Degasperi Elisabetta, Aghemo Alessio, Colombo Massimo
a Centro A.M. e A. Migliavacca, Division of Gastroenterology and Hepatology, Fondazione IRCCS Ca' Granda Ospedale Maggiore Policlinico , Università degli Studi di Milano , Via F. Sforza 35, 20122 , Milan , Italy.
Expert Opin Pharmacother. 2015;16(17):2679-88. doi: 10.1517/14656566.2015.1109631. Epub 2015 Nov 7.
Following more than 20 years of Interferon (IFN)-based treatment for hepatitis C virus (HCV), the understanding of viral life cycle led to the development of new antiviral drugs directly targeting HCV replication steps. Daclatasvir (DCV) is a potent inhibitor of non-structural NS5A HCV protein with pangenotypic activity and low-moderate barrier to resistance suitable for IFN-free combination with other direct acting antivirals (DAAs).
The present review summarizes DCV key pharmacokinetic features and results from Phase II and III trials, discussing also NS5A resistance. Main literature articles have been identified through Pubmed and Medline search; moreover, abstracts from recent international meetings on liver disease have been scrutinized.
DCV in combination with other DAAs has provided IFN-free regimens with increased efficacy and tolerability. However, suboptimal barrier to resistance and the rapid development of new second-generation NS5A inhibitors will probably make DCV a relatively short-lived drug.

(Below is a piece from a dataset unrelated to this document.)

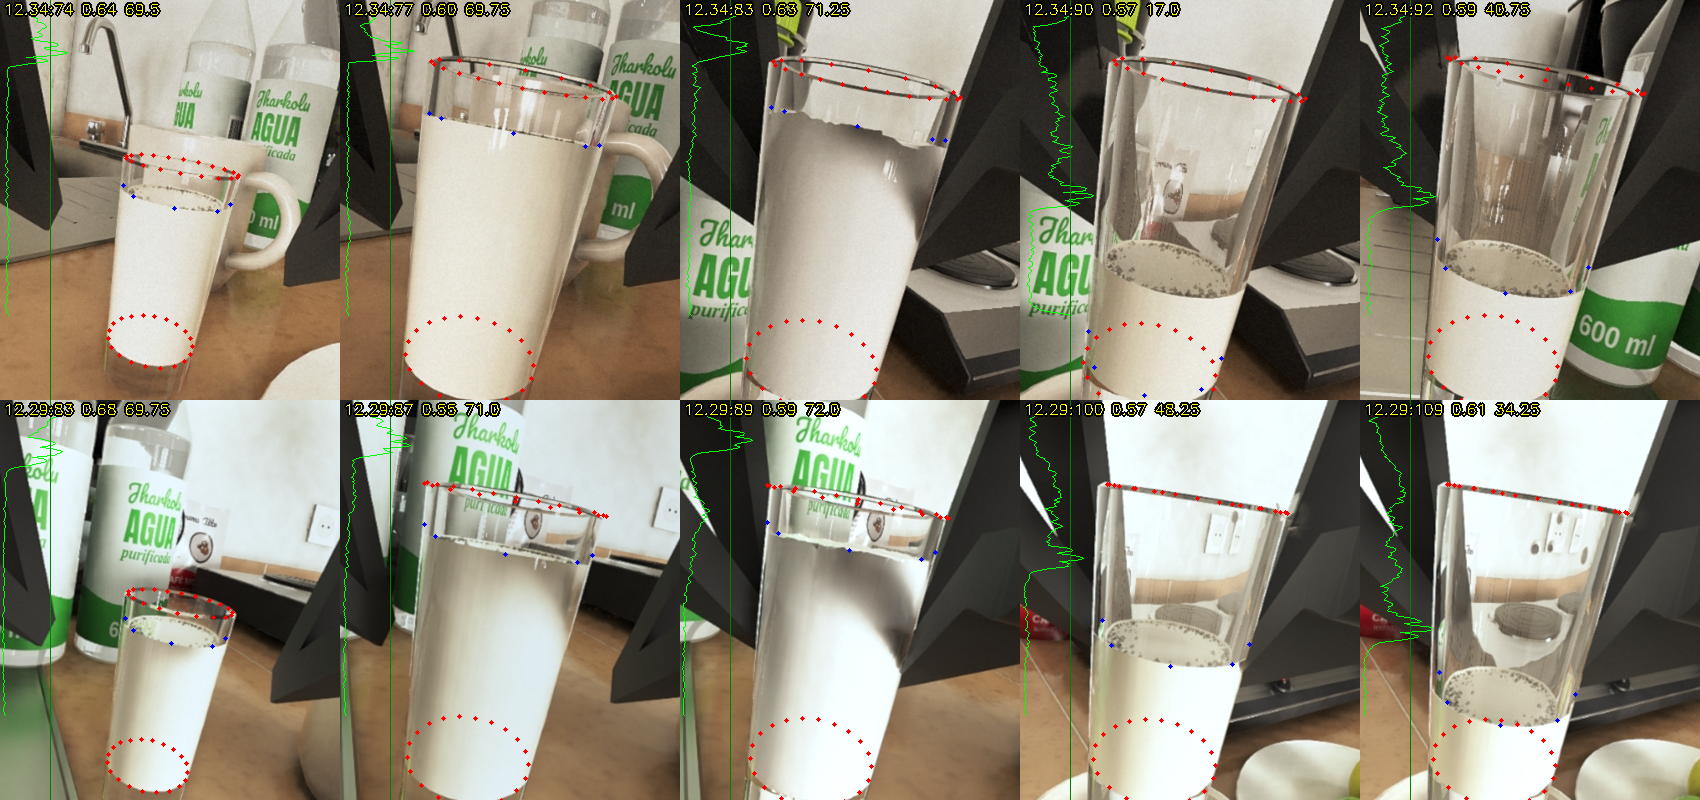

在基于干扰素(IFN)治疗丙型肝炎病毒(HCV)20多年后,对病毒生命周期的了解促使开发出直接针对HCV复制步骤的新型抗病毒药物。达卡他韦(DCV)是一种有效的非结构NS5A HCV蛋白抑制剂,具有泛基因型活性,对耐药性的屏障较低至中等,适合与其他直接作用抗病毒药物(DAA)进行无IFN联合治疗。
本综述总结了DCV的关键药代动力学特征以及II期和III期试验结果,还讨论了NS5A耐药性。主要文献文章通过PubMed和Medline搜索确定;此外,还仔细研究了近期国际肝病会议的摘要。
DCV与其他DAA联合使用提供了无IFN治疗方案,提高了疗效和耐受性。然而,耐药性屏障欠佳以及新型第二代NS5A抑制剂的快速研发可能会使DCV成为一种寿命相对较短的药物。